= Group centrality =

Concept in graph theory and network analysis

In graph theory and network analysis, group centrality generalizes the concept of centrality to sets of nodes in a network. Introduced by Everett and Borgatti in 1999, group centrality measures are intended to lift the restriction of usual centrality measures only applying to individual nodes.
For instance, the analysis of the centrality or marginalization of certain groups in the network of an organization can be enabled by group centrality measures.

One complication when searching for groups of a given size $k$ with maximum group centrality arises from the fact that for many measures, this problem is NP-hard. Therefore, heuristics and approximation algorithms are typically used in practical applications.

Groups with maximum group degree centrality (left), group closeness (middle), and group betweenness (right) marked in red, for $k=3$.

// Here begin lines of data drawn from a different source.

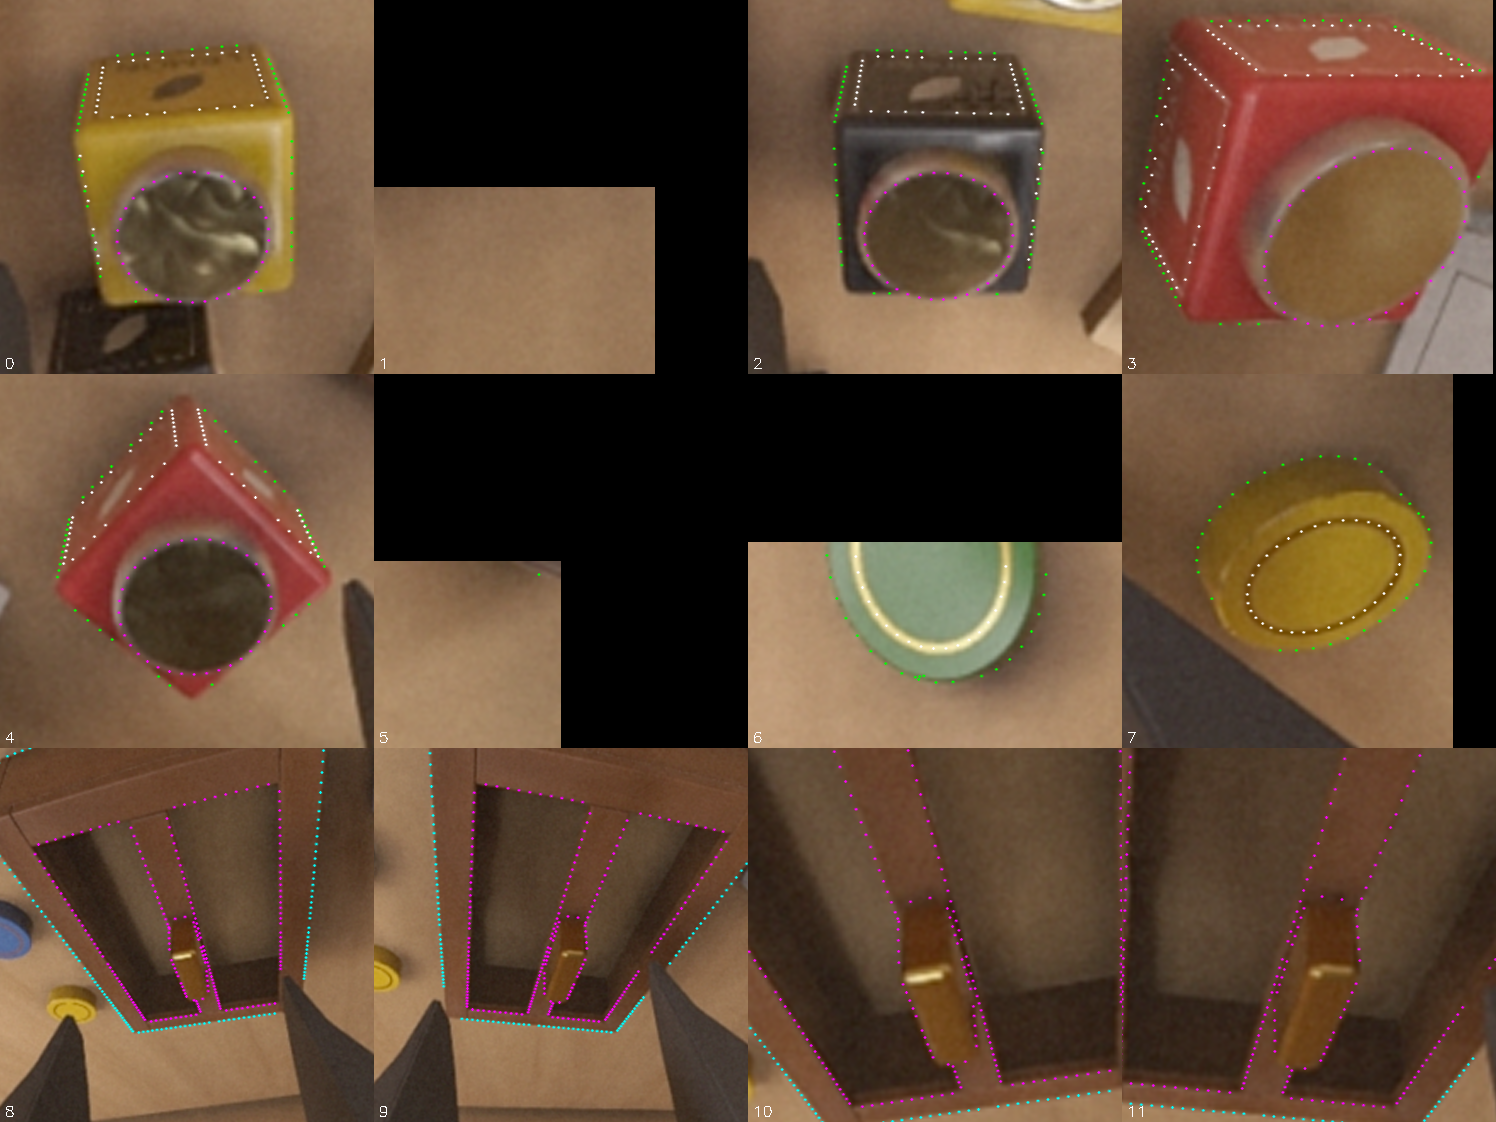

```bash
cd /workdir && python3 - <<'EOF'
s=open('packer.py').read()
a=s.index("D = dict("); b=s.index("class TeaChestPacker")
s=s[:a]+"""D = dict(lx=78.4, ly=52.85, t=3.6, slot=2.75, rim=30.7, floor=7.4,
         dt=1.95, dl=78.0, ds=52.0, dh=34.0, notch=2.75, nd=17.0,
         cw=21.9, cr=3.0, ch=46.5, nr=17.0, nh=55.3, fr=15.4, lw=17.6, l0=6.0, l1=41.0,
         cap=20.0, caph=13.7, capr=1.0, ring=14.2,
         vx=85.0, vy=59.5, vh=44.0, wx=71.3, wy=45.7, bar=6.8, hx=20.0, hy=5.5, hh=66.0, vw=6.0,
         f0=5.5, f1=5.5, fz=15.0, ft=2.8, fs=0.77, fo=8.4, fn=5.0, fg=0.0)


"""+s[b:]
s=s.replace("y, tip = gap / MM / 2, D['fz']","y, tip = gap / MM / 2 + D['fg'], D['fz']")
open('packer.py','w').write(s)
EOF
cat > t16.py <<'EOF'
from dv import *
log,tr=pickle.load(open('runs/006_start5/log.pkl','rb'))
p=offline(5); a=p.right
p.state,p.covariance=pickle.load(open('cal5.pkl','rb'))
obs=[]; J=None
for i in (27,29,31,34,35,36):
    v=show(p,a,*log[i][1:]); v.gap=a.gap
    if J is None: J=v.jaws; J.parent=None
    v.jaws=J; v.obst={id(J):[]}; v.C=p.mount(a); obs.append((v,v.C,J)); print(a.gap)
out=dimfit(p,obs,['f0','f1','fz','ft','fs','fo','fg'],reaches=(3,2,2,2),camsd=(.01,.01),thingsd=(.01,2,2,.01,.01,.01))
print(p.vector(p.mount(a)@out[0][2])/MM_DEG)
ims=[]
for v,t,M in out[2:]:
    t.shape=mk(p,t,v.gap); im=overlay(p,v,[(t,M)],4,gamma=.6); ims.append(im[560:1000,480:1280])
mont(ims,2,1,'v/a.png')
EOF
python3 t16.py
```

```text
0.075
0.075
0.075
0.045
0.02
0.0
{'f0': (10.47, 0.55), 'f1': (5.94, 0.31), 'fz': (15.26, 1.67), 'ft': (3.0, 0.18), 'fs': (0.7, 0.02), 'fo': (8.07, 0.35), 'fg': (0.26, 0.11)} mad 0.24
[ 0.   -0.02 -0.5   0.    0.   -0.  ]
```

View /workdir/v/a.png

==Group degree centrality==
In analogy to the conceptually simple degree centrality, which measures the degree of a node, the group degree centrality of a group $S$ of nodes is simply defined as the number of non-group nodes adjacent to nodes in $S$. Formally, the group degree centrality $C_D(S)$ of a group $S \subseteq V$ of a given graph $G = (V,E)$ is defined as
$C_D(S)= \left |\bigcup_{v \in S} N(v)\setminus S \right |$

When the size $k$ is part of the input, the problem of determining a set $S$ of size $k$ with maximum group degree centrality is NP-hard.

==Group closeness centrality==
In a connected graph, the normalized group closeness centrality (or group closeness) of a group is the reciprocal of the average length of the shortest path between the group and all other nodes in the graph. More precisely, the group closeness centrality $C(S)$ of a group $S \subseteq V$ in a connected graph $G=(V,E)$ is defined as
$C(S)= \frac{|V|-|S|}{\sum_{v \in V} \text{dist}(v,S)}$,
where
$\text{dist}(v,S) := \min_{u \in S} \text{dist}(v, u)$
denotes the distance of $v$ to $S$, that is, the distance to the closest node in $S$. Hence, just like Closeness centrality, this measure can be regarded as the normalized variant of the reciprocal of a farness measure, which for the group case is given as
$f(S) = \sum_{v \in V} \text{dist}(v,S)$.

The problem of finding a group $S$ of given size $k$ with maximum group closeness is NP-hard.

==Group betweenness centrality==
Group betweenness centrality is the generalization of betweenness centrality and similarly quantifies the number of times group nodes act as a bridge along the shortest path between two other nodes. Formally, for a graph $G=(V,E)$ it is defined as
$C_B(S)= \sum_{s \neq v \neq t \in V}\frac{\sigma_{st}(S)}{\sigma_{st}}$
where $\sigma_{st}$ is the total number of $s$-$t$ paths and $\sigma_{st}(S)$ is the number of $s$-$t$ paths passing through $S$.
Analagously to individual betweenness, group betweenness may be normalized by dividing through the number of pairs of nodes not including the group $S$, which for directed graphs is $(n-|S|)(n-|S|-1)$ and for undirected graphs is $\frac{1}{2}(n-|S|)(n-|S|-1)$, where $n = |V|$.

Finding the group $S$ of a given size $k$
with maximum group betweenness is NP-hard.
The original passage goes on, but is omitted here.